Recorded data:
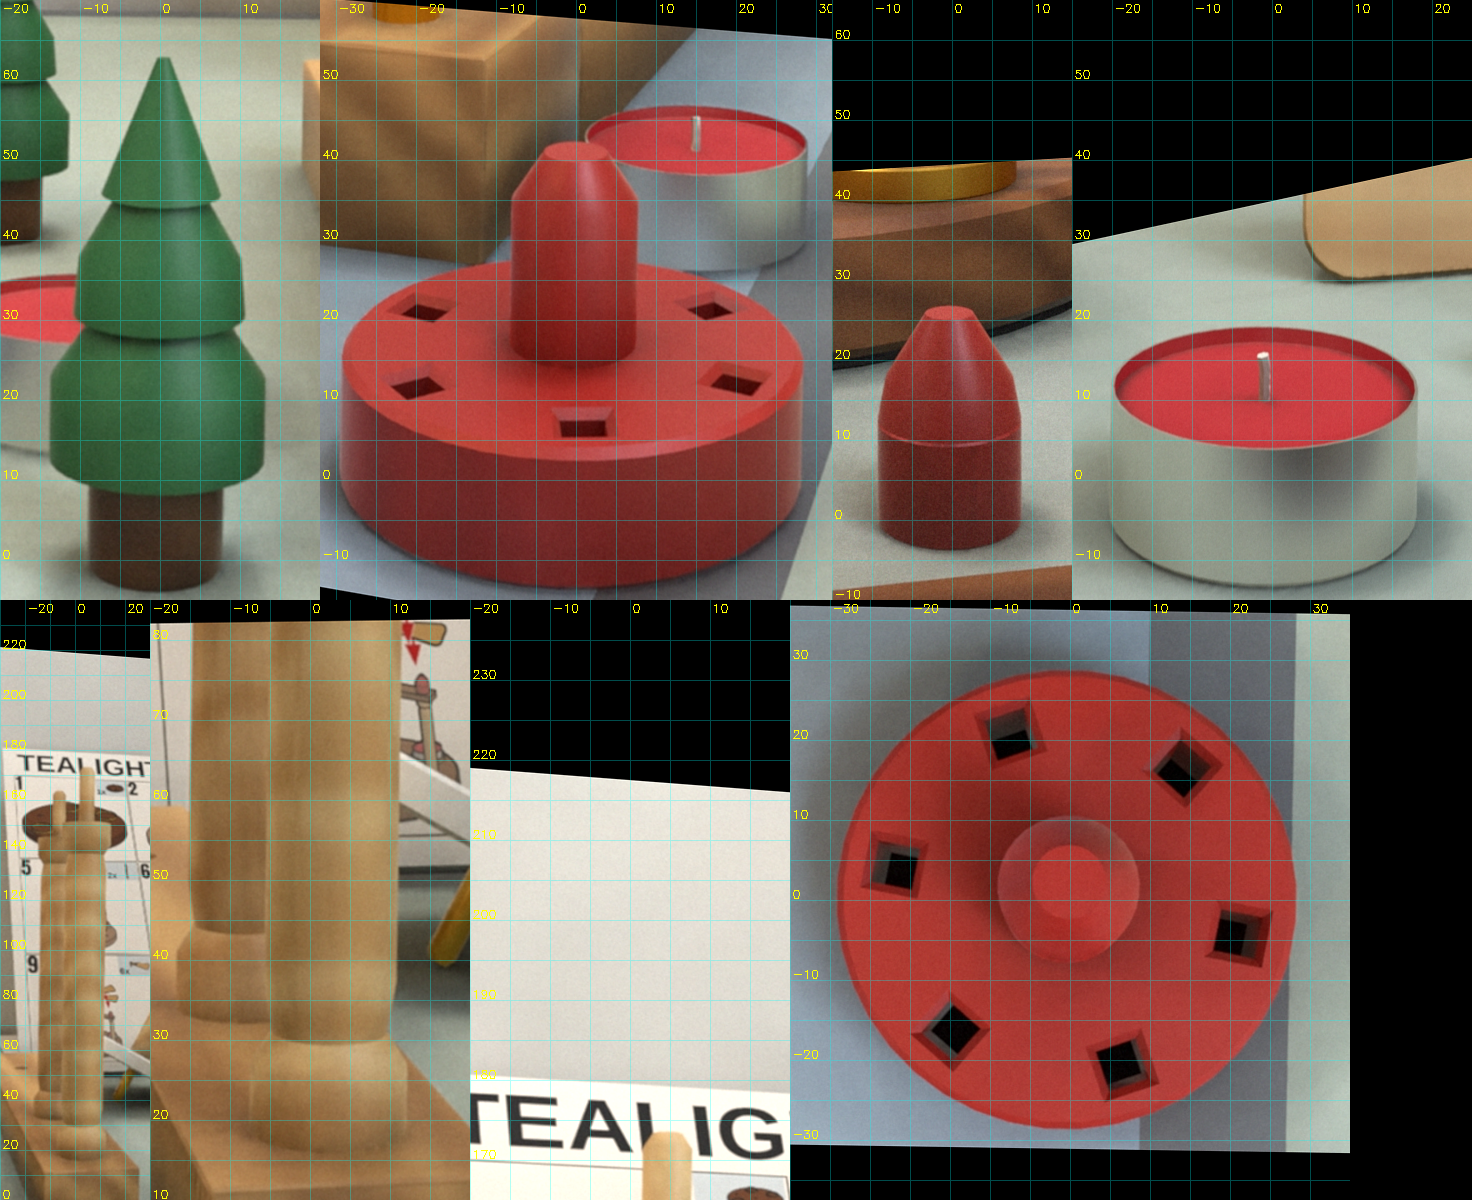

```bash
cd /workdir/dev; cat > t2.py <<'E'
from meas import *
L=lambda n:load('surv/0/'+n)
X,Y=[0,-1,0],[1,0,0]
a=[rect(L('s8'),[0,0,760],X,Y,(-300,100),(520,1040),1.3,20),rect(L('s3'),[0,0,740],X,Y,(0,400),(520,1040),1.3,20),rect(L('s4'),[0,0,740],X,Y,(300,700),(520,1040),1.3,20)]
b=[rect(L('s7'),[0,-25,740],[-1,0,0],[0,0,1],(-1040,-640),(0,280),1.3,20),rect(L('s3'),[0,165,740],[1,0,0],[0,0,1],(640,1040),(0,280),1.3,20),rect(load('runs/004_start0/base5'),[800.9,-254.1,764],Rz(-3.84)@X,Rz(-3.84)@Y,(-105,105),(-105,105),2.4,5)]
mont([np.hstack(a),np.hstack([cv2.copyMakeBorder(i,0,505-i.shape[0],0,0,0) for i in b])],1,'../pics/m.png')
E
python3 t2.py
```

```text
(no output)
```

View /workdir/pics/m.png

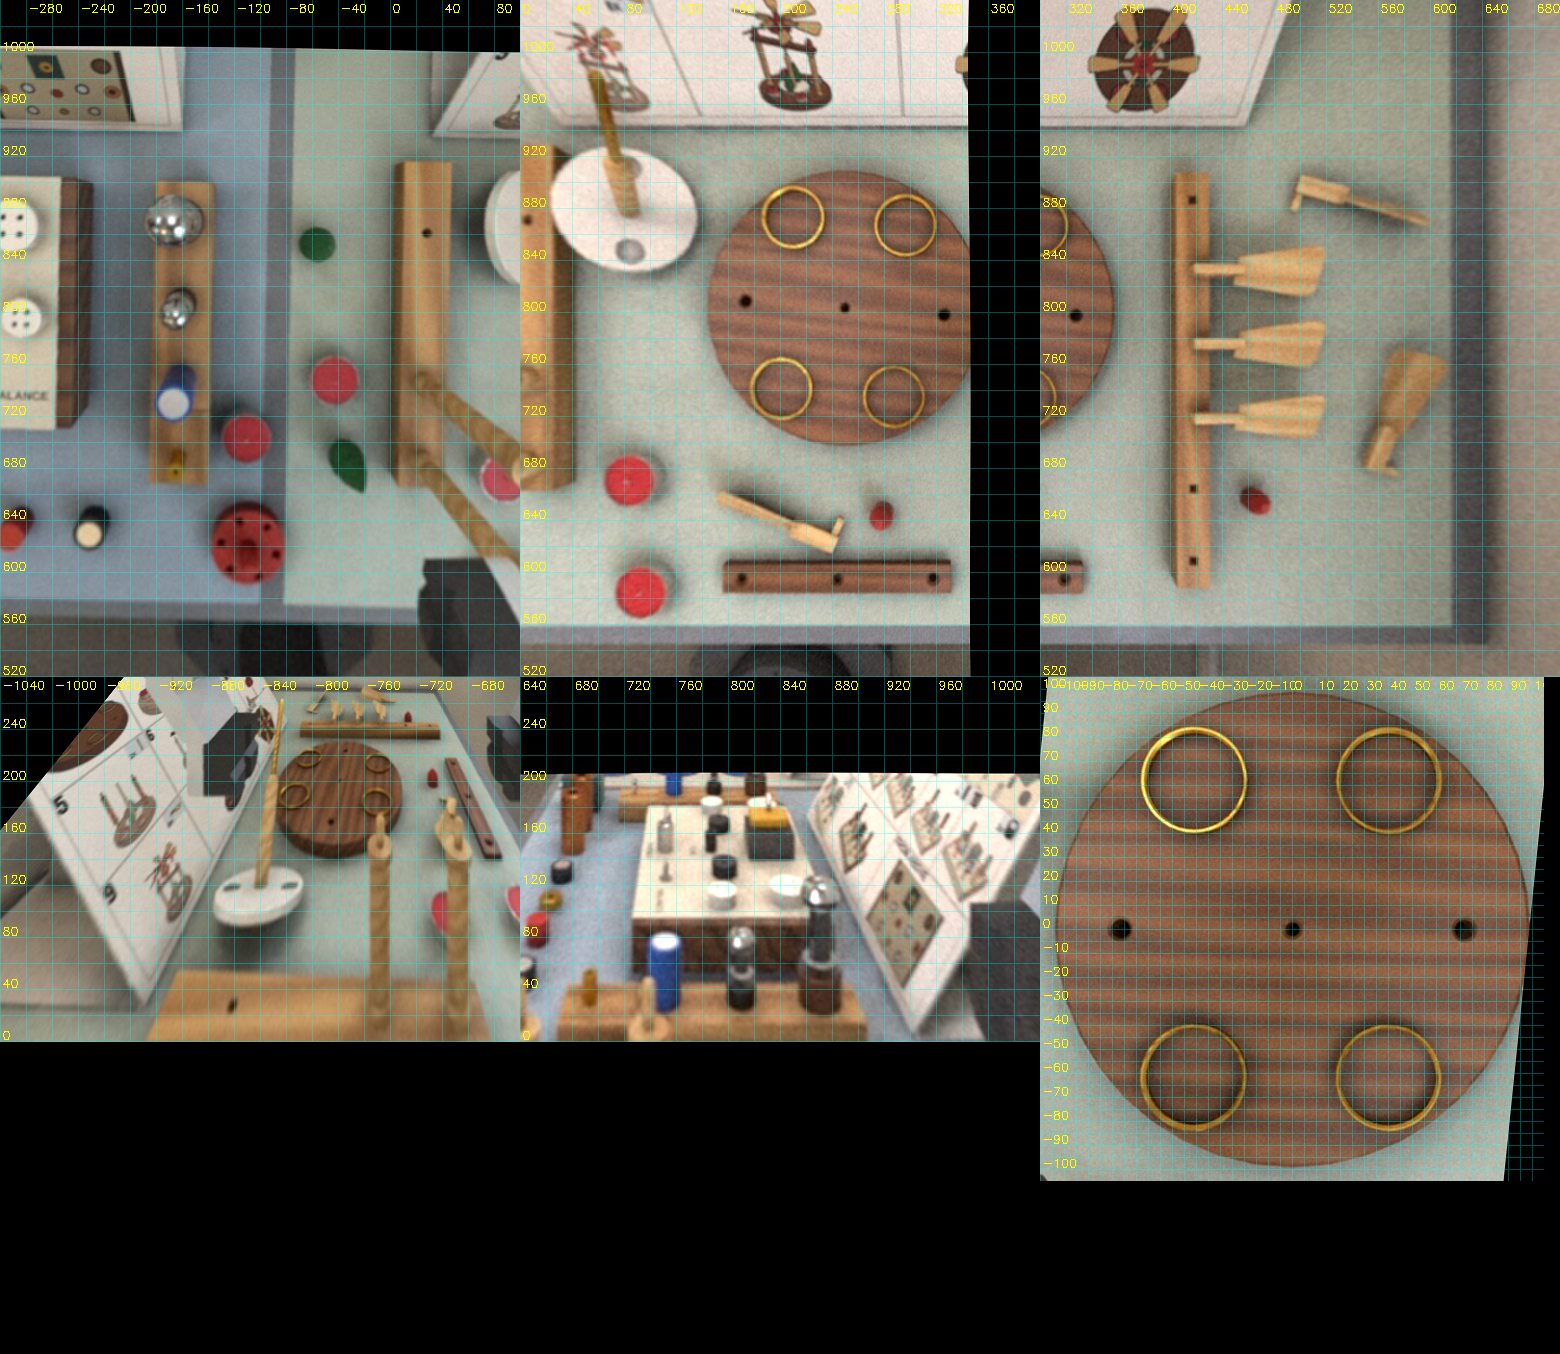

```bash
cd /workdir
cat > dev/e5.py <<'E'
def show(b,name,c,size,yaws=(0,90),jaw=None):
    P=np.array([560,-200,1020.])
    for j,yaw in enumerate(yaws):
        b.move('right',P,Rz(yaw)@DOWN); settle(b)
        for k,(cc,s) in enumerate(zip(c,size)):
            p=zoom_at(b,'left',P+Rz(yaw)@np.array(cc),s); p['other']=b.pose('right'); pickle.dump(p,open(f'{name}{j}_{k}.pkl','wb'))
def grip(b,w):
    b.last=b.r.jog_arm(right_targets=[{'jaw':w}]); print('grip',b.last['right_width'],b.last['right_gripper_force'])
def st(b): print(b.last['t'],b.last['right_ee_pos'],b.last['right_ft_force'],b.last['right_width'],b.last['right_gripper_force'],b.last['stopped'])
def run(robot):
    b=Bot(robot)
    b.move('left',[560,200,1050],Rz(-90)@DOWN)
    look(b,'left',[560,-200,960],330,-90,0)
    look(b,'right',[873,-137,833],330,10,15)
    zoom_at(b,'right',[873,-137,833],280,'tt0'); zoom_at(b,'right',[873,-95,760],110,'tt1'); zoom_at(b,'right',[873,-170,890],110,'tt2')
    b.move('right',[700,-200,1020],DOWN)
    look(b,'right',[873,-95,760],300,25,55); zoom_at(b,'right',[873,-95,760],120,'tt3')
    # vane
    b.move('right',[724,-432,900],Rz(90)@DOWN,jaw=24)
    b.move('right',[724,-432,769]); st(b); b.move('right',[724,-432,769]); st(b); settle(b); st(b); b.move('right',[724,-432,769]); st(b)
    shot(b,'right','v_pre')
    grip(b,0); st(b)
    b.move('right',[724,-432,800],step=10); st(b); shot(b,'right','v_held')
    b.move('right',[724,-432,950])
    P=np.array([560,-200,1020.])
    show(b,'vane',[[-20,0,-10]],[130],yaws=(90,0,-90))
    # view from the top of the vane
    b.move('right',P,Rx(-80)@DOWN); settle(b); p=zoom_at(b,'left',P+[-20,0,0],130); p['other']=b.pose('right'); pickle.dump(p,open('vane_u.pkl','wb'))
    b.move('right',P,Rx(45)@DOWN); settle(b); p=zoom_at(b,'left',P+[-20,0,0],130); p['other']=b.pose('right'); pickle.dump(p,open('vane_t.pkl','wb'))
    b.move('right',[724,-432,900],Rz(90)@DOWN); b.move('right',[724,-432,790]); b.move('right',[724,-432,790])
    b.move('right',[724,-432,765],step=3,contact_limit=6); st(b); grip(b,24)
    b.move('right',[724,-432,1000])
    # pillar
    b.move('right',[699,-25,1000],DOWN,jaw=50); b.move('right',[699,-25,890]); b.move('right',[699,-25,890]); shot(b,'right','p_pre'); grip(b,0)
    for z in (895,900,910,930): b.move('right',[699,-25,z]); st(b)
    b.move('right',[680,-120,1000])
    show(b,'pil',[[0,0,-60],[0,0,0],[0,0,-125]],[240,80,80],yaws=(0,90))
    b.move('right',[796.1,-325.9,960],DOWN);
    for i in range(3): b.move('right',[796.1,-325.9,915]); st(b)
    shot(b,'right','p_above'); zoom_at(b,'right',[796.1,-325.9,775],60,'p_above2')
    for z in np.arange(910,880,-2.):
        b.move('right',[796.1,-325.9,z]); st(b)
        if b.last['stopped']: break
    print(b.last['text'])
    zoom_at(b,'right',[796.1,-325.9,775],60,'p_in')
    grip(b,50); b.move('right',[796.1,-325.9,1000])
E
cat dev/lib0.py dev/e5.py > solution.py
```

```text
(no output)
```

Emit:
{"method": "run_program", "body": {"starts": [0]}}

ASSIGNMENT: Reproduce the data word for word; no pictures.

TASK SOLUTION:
```bash
cd /workdir/dev; cat > t2.py <<'E'
from meas import *
L=lambda n:load('surv/0/'+n)
X,Y=[0,-1,0],[1,0,0]
a=[rect(L('s8'),[0,0,760],X,Y,(-300,100),(520,1040),1.3,20),rect(L('s3'),[0,0,740],X,Y,(0,400),(520,1040),1.3,20),rect(L('s4'),[0,0,740],X,Y,(300,700),(520,1040),1.3,20)]
b=[rect(L('s7'),[0,-25,740],[-1,0,0],[0,0,1],(-1040,-640),(0,280),1.3,20),rect(L('s3'),[0,165,740],[1,0,0],[0,0,1],(640,1040),(0,280),1.3,20),rect(load('runs/004_start0/base5'),[800.9,-254.1,764],Rz(-3.84)@X,Rz(-3.84)@Y,(-105,105),(-105,105),2.4,5)]
mont([np.hstack(a),np.hstack([cv2.copyMakeBorder(i,0,505-i.shape[0],0,0,0) for i in b])],1,'../pics/m.png')
E
python3 t2.py
```

```text
(no output)
```

View /workdir/pics/m.png


```bash
cd /workdir
cat > dev/e5.py <<'E'
def show(b,name,c,size,yaws=(0,90),jaw=None):
    P=np.array([560,-200,1020.])
    for j,yaw in enumerate(yaws):
        b.move('right',P,Rz(yaw)@DOWN); settle(b)
        for k,(cc,s) in enumerate(zip(c,size)):
            p=zoom_at(b,'left',P+Rz(yaw)@np.array(cc),s); p['other']=b.pose('right'); pickle.dump(p,open(f'{name}{j}_{k}.pkl','wb'))
def grip(b,w):
    b.last=b.r.jog_arm(right_targets=[{'jaw':w}]); print('grip',b.last['right_width'],b.last['right_gripper_force'])
def st(b): print(b.last['t'],b.last['right_ee_pos'],b.last['right_ft_force'],b.last['right_width'],b.last['right_gripper_force'],b.last['stopped'])
def run(robot):
    b=Bot(robot)
    b.move('left',[560,200,1050],Rz(-90)@DOWN)
    look(b,'left',[560,-200,960],330,-90,0)
    look(b,'right',[873,-137,833],330,10,15)
    zoom_at(b,'right',[873,-137,833],280,'tt0'); zoom_at(b,'right',[873,-95,760],110,'tt1'); zoom_at(b,'right',[873,-170,890],110,'tt2')
    b.move('right',[700,-200,1020],DOWN)
    look(b,'right',[873,-95,760],300,25,55); zoom_at(b,'right',[873,-95,760],120,'tt3')
    # vane
    b.move('right',[724,-432,900],Rz(90)@DOWN,jaw=24)
    b.move('right',[724,-432,769]); st(b); b.move('right',[724,-432,769]); st(b); settle(b); st(b); b.move('right',[724,-432,769]); st(b)
    shot(b,'right','v_pre')
    grip(b,0); st(b)
    b.move('right',[724,-432,800],step=10); st(b); shot(b,'right','v_held')
    b.move('right',[724,-432,950])
    P=np.array([560,-200,1020.])
    show(b,'vane',[[-20,0,-10]],[130],yaws=(90,0,-90))
    # view from the top of the vane
    b.move('right',P,Rx(-80)@DOWN); settle(b); p=zoom_at(b,'left',P+[-20,0,0],130); p['other']=b.pose('right'); pickle.dump(p,open('vane_u.pkl','wb'))
    b.move('right',P,Rx(45)@DOWN); settle(b); p=zoom_at(b,'left',P+[-20,0,0],130); p['other']=b.pose('right'); pickle.dump(p,open('vane_t.pkl','wb'))
    b.move('right',[724,-432,900],Rz(90)@DOWN); b.move('right',[724,-432,790]); b.move('right',[724,-432,790])
    b.move('right',[724,-432,765],step=3,contact_limit=6); st(b); grip(b,24)
    b.move('right',[724,-432,1000])
    # pillar
    b.move('right',[699,-25,1000],DOWN,jaw=50); b.move('right',[699,-25,890]); b.move('right',[699,-25,890]); shot(b,'right','p_pre'); grip(b,0)
    for z in (895,900,910,930): b.move('right',[699,-25,z]); st(b)
    b.move('right',[680,-120,1000])
    show(b,'pil',[[0,0,-60],[0,0,0],[0,0,-125]],[240,80,80],yaws=(0,90))
    b.move('right',[796.1,-325.9,960],DOWN);
    for i in range(3): b.move('right',[796.1,-325.9,915]); st(b)
    shot(b,'right','p_above'); zoom_at(b,'right',[796.1,-325.9,775],60,'p_above2')
    for z in np.arange(910,880,-2.):
        b.move('right',[796.1,-325.9,z]); st(b)
        if b.last['stopped']: break
    print(b.last['text'])
    zoom_at(b,'right',[796.1,-325.9,775],60,'p_in')
    grip(b,50); b.move('right',[796.1,-325.9,1000])
E
cat dev/lib0.py dev/e5.py > solution.py
```

```text
(no output)
```

Emit:
{"method": "run_program", "body": {"starts": [0]}}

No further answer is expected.